Leaves seem to understand their fate in fall, and they celebrate it. For everything there is a season. Do what you're supposed to do. Be who you're supposed to be. Be radiant or be muted. Rustle, fall, twirl, swoop — do something stunning before hitting the ground.
Fall is a hot-and-cold neighbor. It first welcomes us with cooler mornings that re-energize even while the leaves are getting the hint that it's time to glow, time to go. And so fall undoes the overdose of green with a flip of a switch — aubergine and gold, orange against green. The leaves flame up and flame out, and darkness falls a little sooner than we'd like. I know it's supposed to happen, yet I'm never ready to say goodbye to warmth.
Fall is a test that teaches patience, hope and fortitude. Whoever first put a hard, lifeless daffodil bulb into the earth in autumn had more imagination and faith than I. But fall is wiser than we are.
Last fall provided my family with its own test and its own lessons. Two of my sisters were pregnant with their first children, and then one gray morning I got a call from my sister, Cara. She had just gotten confirmation that her baby wouldn't survive long after birth. A million years ago, we laughed and twirled in the tornado of leaves that swirled around on our grade-school playground. As the sadness settled in and we cried on the phone together, the occasional oak leaf dropped listlessly outside my window, and the swirl of emotions overtook us.
It must seem crazy, but just a couple of days after one sister gave birth to a healthy baby, and only days before Cara's C-section, I painted Cara's living room. It was a bizarre, spur-of-the-moment renovation, an odd bit of normalcy in an abnormal time, but while I painted, Cara and her husband, Gibson, and I talked and teared up and listened to music and laughed and contemplated the weight of what lay ahead and the preposterousness of what we were doing. Against the deep-brown woodwork, the autumnal honey butter warmed up the room. Painting was a balm, a salve, a soothing, loving laying on of paint that I hoped would stay long after family and friends left.
At some point every fall when I'm running along the river, I stop suddenly to pick up a leaf whose shape and colors won't let me go on.

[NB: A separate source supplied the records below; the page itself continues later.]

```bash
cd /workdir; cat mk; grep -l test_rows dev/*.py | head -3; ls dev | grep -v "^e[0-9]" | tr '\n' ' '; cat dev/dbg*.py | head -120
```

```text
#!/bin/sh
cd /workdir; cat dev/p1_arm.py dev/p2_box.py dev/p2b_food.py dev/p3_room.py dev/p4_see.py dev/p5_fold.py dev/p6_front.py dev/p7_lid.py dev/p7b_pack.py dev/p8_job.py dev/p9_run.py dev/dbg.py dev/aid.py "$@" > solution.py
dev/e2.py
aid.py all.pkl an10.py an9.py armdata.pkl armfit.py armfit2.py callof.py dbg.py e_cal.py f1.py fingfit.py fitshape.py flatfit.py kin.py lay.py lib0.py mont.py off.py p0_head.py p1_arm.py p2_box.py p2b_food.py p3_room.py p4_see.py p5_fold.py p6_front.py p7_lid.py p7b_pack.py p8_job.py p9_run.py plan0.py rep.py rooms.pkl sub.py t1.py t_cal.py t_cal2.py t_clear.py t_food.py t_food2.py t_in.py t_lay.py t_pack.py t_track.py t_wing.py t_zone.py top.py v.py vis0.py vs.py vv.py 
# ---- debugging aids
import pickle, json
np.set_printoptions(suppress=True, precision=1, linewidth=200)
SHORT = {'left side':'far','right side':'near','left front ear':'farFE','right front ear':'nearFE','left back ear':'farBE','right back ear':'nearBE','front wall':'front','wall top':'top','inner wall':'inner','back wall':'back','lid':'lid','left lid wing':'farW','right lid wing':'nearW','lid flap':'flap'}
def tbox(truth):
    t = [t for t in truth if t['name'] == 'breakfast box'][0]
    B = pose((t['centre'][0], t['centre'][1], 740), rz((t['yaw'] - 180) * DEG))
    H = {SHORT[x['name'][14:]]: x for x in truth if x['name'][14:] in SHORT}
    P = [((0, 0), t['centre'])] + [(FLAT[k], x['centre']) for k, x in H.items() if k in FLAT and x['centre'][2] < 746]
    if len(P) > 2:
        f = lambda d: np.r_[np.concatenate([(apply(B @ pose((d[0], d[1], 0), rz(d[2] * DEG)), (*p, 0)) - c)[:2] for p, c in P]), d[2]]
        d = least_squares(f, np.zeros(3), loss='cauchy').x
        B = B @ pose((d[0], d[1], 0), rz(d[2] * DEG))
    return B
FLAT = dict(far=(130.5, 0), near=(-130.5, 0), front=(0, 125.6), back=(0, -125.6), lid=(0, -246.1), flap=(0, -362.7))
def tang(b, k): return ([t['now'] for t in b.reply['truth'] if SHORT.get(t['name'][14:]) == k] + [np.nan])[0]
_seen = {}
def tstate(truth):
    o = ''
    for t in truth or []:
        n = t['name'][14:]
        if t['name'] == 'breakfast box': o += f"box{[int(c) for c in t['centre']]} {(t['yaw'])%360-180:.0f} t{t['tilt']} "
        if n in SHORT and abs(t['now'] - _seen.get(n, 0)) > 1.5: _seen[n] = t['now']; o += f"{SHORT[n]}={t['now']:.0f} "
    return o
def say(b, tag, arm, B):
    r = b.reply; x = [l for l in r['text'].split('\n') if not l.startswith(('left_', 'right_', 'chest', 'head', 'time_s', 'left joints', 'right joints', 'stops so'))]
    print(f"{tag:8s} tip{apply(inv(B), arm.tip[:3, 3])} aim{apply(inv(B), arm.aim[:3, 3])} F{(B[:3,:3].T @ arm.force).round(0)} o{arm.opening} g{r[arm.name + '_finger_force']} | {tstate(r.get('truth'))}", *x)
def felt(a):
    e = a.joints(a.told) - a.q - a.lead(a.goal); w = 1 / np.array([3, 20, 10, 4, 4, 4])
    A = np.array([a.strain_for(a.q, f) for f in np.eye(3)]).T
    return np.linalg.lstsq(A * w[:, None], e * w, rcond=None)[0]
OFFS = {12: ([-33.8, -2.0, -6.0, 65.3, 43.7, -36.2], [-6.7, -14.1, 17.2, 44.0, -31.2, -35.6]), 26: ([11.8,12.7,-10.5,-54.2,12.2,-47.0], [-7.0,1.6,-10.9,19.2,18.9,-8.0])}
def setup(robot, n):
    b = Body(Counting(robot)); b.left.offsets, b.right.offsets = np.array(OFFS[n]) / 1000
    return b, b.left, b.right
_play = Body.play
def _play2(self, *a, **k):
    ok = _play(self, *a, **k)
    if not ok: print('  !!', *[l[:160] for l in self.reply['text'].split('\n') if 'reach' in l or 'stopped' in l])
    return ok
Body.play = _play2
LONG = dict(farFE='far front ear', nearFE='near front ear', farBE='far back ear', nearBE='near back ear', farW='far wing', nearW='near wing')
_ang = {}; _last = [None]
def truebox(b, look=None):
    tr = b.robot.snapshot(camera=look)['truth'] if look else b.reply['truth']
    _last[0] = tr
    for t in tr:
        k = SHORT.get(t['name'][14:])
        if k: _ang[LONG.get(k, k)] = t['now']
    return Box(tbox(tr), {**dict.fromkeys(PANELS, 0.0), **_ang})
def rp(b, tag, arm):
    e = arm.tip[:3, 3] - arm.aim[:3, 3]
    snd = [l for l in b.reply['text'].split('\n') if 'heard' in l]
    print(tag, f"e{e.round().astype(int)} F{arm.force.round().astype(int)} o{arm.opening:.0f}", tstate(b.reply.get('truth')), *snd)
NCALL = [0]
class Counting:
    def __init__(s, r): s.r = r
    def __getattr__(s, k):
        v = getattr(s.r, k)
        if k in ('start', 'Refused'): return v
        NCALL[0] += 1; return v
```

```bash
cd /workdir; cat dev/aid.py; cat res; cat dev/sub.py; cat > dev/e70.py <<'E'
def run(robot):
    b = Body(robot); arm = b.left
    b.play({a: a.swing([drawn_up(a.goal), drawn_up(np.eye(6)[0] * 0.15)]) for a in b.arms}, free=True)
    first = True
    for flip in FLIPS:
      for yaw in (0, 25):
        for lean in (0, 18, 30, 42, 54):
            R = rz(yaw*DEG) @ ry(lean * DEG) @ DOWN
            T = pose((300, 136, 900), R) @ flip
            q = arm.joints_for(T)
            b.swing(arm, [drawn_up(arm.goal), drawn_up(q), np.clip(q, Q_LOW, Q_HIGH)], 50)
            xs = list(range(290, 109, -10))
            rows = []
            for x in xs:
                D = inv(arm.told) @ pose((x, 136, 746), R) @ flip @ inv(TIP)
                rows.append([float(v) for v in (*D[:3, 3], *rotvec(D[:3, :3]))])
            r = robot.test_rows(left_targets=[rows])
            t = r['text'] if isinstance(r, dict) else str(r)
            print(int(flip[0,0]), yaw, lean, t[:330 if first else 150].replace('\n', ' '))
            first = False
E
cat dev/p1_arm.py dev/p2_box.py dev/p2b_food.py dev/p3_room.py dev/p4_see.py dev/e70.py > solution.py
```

It's usually a reddish-purple one that gets me first. I pick it up, run some more, pick up perhaps a golden one streaked with green and another and another until I'm running with a bouquet of leaves in my hand. When I get home, they sit in a cobalt-blue vase on the kitchen table until they fade away.
I was expecting only sorrow the day my niece Tracy was born. I had it all wrong. It was wonderful to meet her. She was so beautiful and adorable, I just had to smile and take it all in. Sure our eyes glowed, and tears fell, and our faces wrinkled with no sleep, and our heads fell when she died peacefully the next day, but her sweetness and personality transformed gloomy family into loving parents, aunts, uncles, cousins, and grandparents, oohing and aahing and angling to touch her, to sing to her, even to tell her dumb family stories.
Last fall has changed colors now, too. It had been colorless and dreary when it was only dread and sadness. Now it's a blaze of colors and memories and feelings. It's Cara's family and Gibson's family in their warm-hued living room the night before Tracy was born. It's the orange in the blanket wrapped around her that my sister knit. It's the ruddy red of her cheeks. It's the colors of the sea grass against the sky at the Nature Conservancy spot that memorializes her.
Fall seems to be about the surface of things — the colors and textures of the leaves, the leaves covering the ground, or the first frost coating the pumpkins, but fall goes much deeper than that, deep down into the earth and deep within us. The short story of fall is that we watch leaves wither and die. It doesn't sound the least bit beautiful, but we know otherwise. Looking down the hill in my backyard, where even the unwanted trees glow, I can't help thinking that fall is wise beyond its leaves.